Background: Anemia is more prevalent among women, and it is a moderate public health problem in Ethiopia. The wealth status and place of residence of a woman have implications on the intervention of anemia. Studies that examined the relationship between women’s wealth index status and place of residency in Ethiopia are scarce. We aimed to identify the urban-rural differential in the association between household wealth index and anemia among women of childbearing age in Ethiopia.
Method: A cross-sectional design was employed with nationally representative sample of 14100 women aged 15–49-year-old from the Ethiopian demographic and health survey conducted in 2016. Samples were selected by the two-stage clustering sampling method. The primary outcome was anemia in women of childbearing age. A hemoglobin level of below 11 g/dl for pregnant women and 12 g/dl for non-pregnant women was used as the indicator of anemia. Using a three-level random intercept model to explored associated factors at individual and household levels quantified the observed and unobserved variations between households’ wealth index and place of residence.
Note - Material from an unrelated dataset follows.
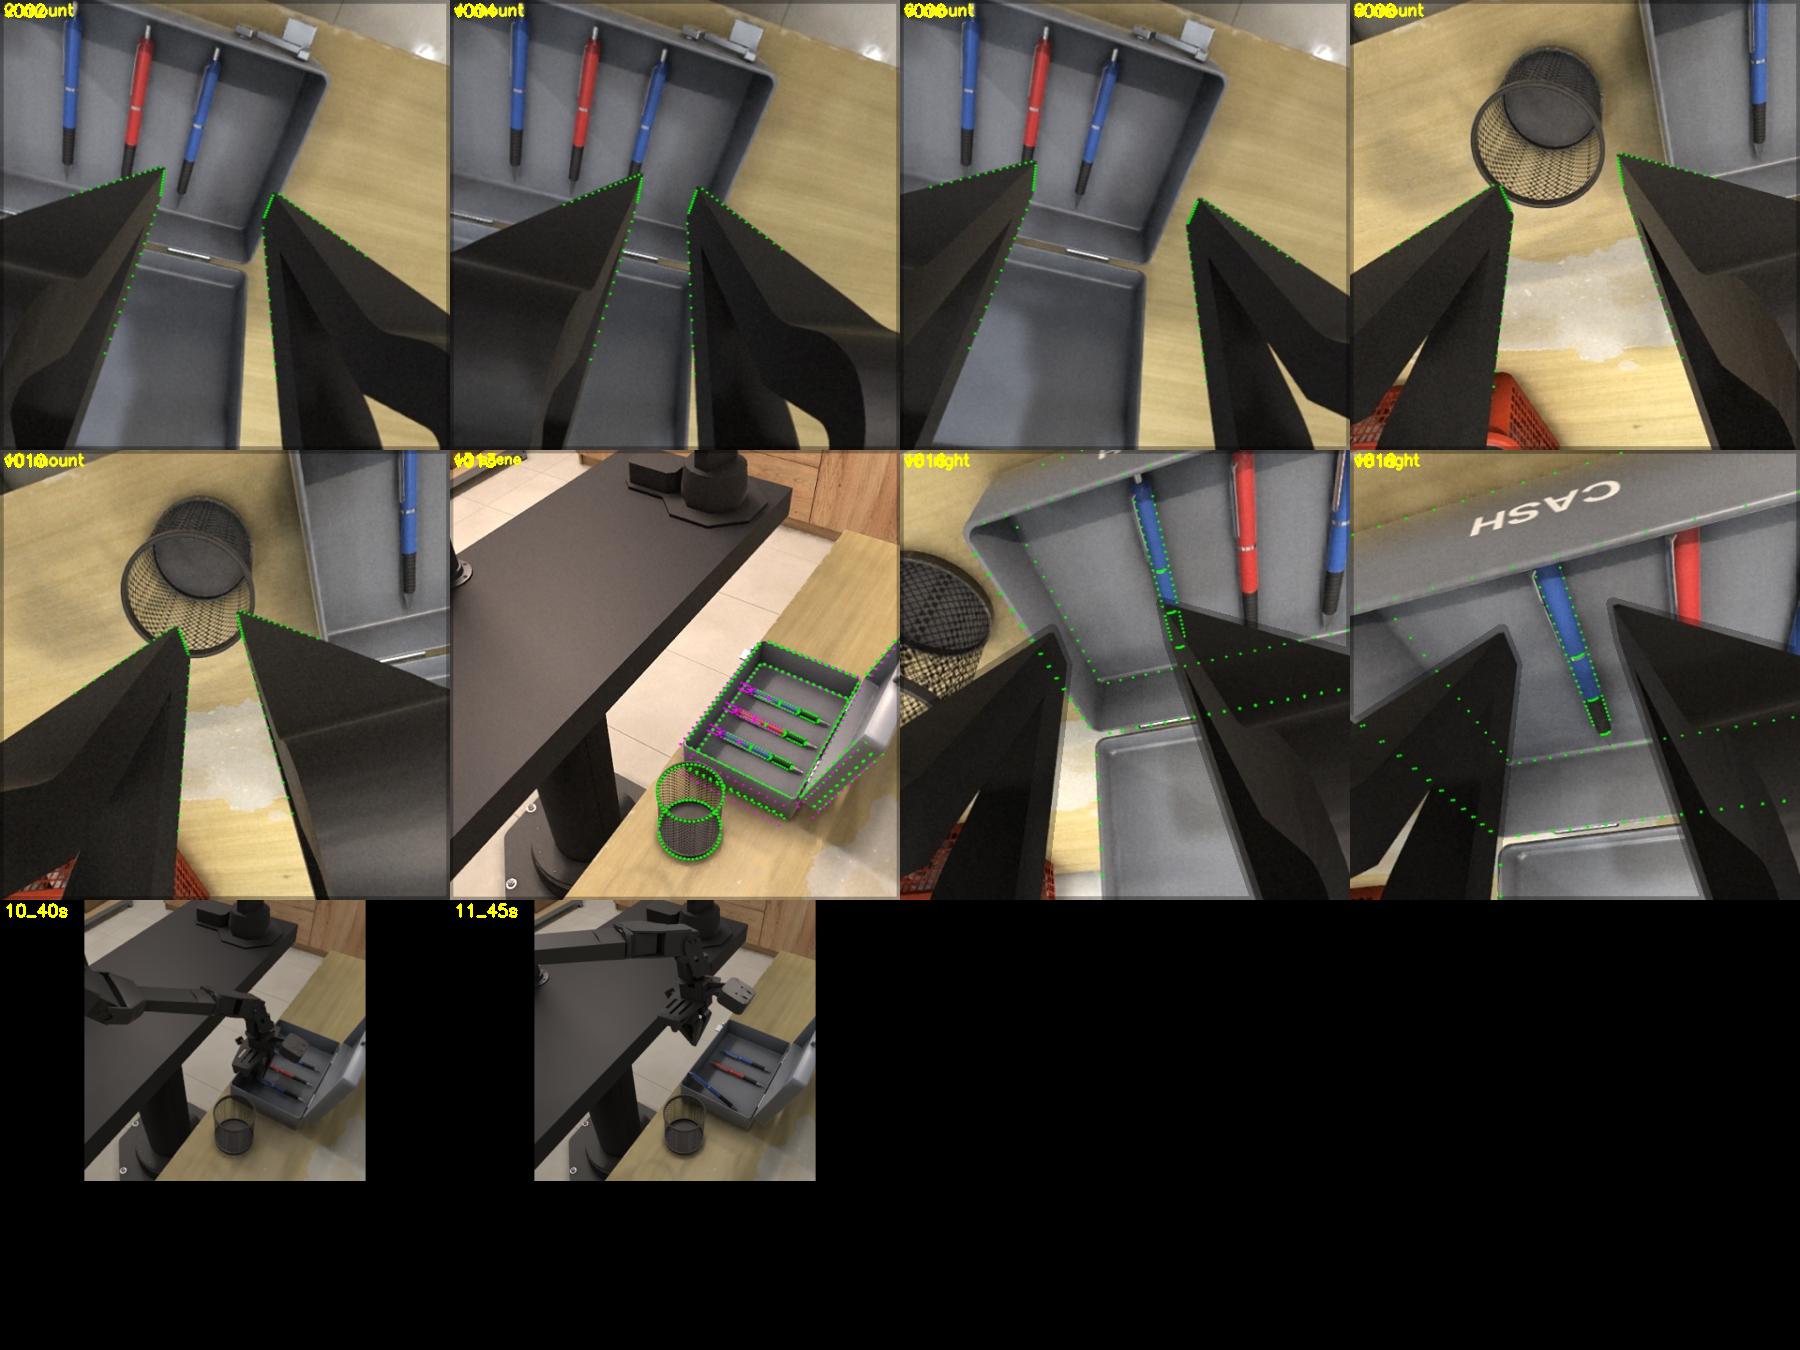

Results: Women of low household wealth index category were anemic (29.6%) than those middle and rich wealth index categories. Women who live in rural areas were (25.5%) were anemic than those who live in urban. The odds of anemia were significantly higher in women of low household wealth category, compared to women of high household wealth category (AOR = 1.37, 95%CI = 1.14–1.65, P < 0.001). This is not true for women to live in urban residency.
Conclusion: Since the driver of anemia in this study is the palace of residency affecting women of reproductive age groups, novel public health interventions should consider urban residency those women with the lowest household wealth status.